I don't think catching BP on the drop is an example of ugly morality. Certainly the Deepwater accident caused substantial damage and hardship, but the company's products provide energy that enhances the lives of billions of people.

AleisterCrowley 04 May 2012 , 4:58pm

Money doesn't buy happiness, but it allows one to be miserable in comfort.

I've got more money now than at any other point in my life, but I'm probably near the bottom on the happiness graph. Odd...

goodlifer 06 May 2012 , 8:08am

AleisterCrowley

"Odd."

Really?

wordofandy 07 May 2012 , 7:34am

I strongly agree that the personal definition of enough (material wealth) is a very important point, probably the recommended meta-question to private investment activity.
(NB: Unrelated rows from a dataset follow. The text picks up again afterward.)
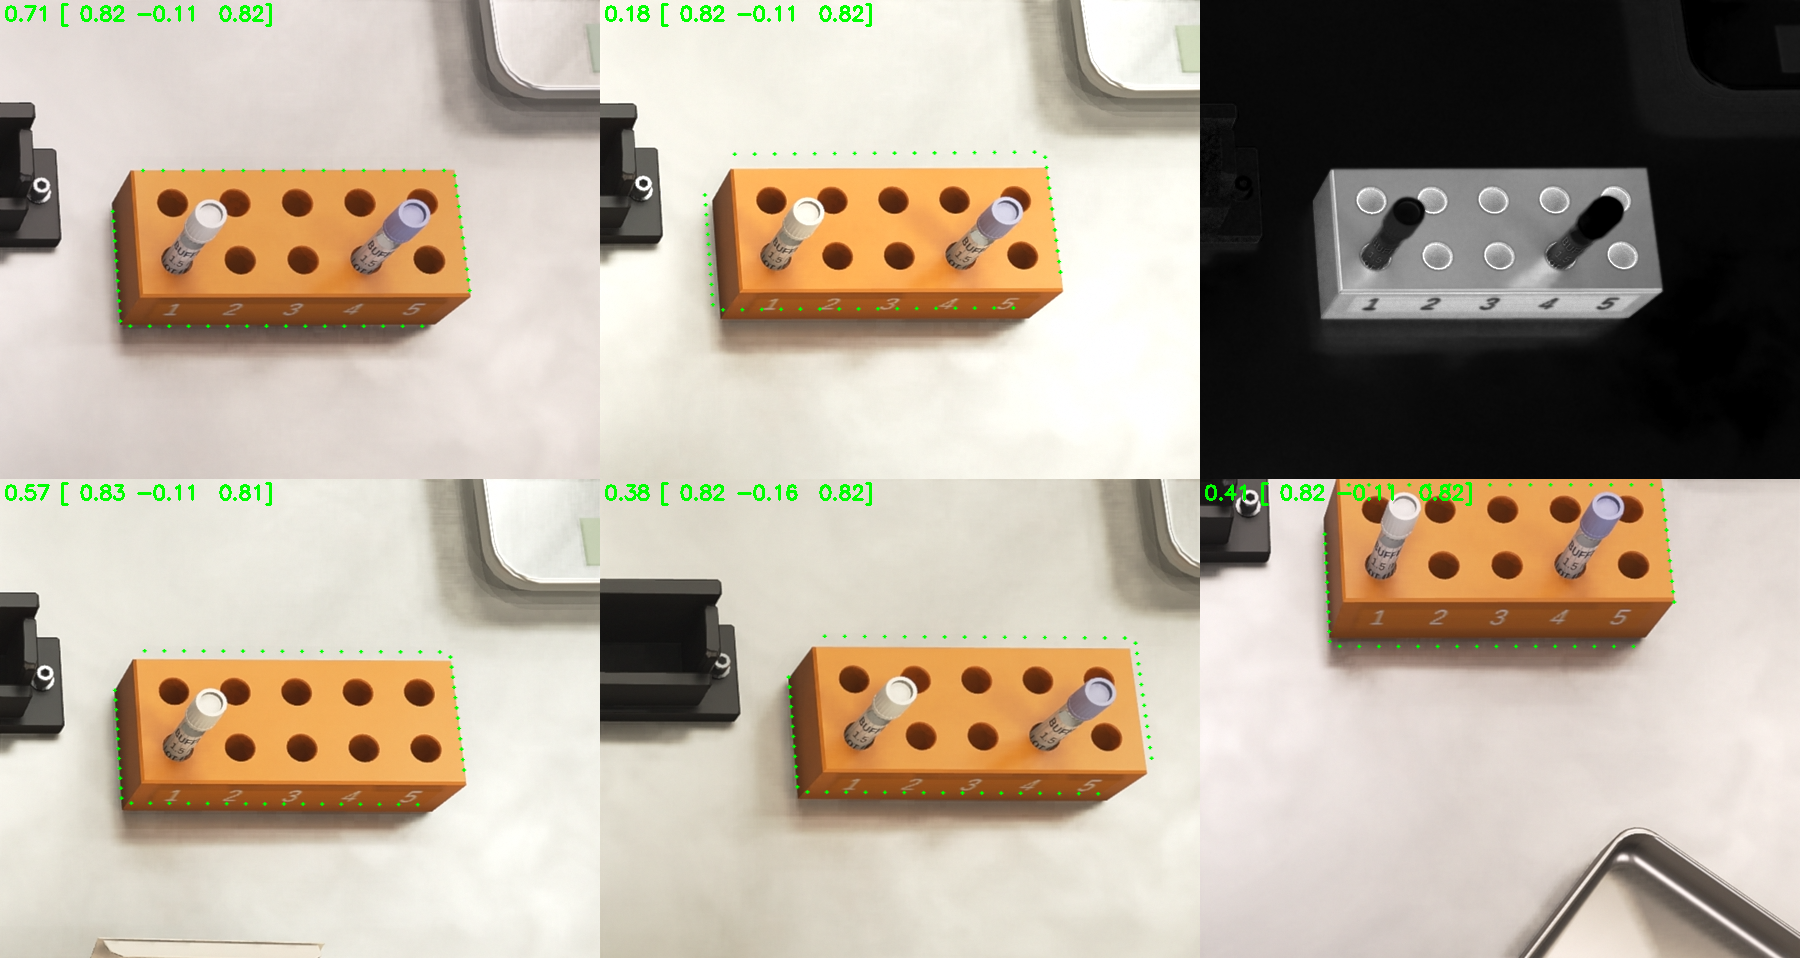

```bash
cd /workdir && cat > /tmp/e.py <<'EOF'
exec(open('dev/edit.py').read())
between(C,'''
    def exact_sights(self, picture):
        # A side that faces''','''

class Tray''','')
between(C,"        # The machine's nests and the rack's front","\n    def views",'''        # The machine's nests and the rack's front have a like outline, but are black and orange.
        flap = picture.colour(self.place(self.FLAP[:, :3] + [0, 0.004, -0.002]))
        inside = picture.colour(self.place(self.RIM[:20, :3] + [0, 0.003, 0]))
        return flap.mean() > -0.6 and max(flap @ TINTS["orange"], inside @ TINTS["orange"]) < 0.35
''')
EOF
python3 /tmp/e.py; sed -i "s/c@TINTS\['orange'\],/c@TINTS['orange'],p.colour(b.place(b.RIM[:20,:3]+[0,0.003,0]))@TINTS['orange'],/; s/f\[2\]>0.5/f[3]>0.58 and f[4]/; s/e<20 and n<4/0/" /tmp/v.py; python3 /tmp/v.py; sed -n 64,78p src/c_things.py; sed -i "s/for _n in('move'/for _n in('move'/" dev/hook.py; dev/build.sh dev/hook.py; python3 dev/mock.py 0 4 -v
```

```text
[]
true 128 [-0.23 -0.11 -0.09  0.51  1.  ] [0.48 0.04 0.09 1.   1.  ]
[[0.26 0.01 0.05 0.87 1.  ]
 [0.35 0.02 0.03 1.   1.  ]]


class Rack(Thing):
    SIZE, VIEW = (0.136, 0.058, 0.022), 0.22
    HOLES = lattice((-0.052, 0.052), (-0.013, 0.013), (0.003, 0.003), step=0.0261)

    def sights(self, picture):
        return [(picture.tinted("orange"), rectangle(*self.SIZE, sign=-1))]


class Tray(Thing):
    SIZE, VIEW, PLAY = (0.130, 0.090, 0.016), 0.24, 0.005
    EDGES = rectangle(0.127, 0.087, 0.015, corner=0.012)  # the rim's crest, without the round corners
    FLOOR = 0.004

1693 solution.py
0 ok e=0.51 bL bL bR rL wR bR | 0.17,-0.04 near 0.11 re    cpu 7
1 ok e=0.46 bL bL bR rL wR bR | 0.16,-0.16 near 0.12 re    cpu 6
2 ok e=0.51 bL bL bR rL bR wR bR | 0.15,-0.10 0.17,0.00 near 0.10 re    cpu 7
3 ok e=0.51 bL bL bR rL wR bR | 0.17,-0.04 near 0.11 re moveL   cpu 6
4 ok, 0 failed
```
However, I found the article cheapened by the lightweight and unexamined foray into the ethics of capitalism.

It would be a fantastic achievement for TMF to guide some members into both collecting their “enough”, and determining the magnitude of that “enough”. The first step would be a more serious approach to this serious topic - no more articles with “huge” and “multinational” in the same sentence please.

goodlifer 08 May 2012 , 11:37pm

Hi wordofandy,

"No more articles with “huge” and “multinational” in the same sentence please."
That would be nice, but I can't see it happening.

And how about "millionaire" and "multibagger?"